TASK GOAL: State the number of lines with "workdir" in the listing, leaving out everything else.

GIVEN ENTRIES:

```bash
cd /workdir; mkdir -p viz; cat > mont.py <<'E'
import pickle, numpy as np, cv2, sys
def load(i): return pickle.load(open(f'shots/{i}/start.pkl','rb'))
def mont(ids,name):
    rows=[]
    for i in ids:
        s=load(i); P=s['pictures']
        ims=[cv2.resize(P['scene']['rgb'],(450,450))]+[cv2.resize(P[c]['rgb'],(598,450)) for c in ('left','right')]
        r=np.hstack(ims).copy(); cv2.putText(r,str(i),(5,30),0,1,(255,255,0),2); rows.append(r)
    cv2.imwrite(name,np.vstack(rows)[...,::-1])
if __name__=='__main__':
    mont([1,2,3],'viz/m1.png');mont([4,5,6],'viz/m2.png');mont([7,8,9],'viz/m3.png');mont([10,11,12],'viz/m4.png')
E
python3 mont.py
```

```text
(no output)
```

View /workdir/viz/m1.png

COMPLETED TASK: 2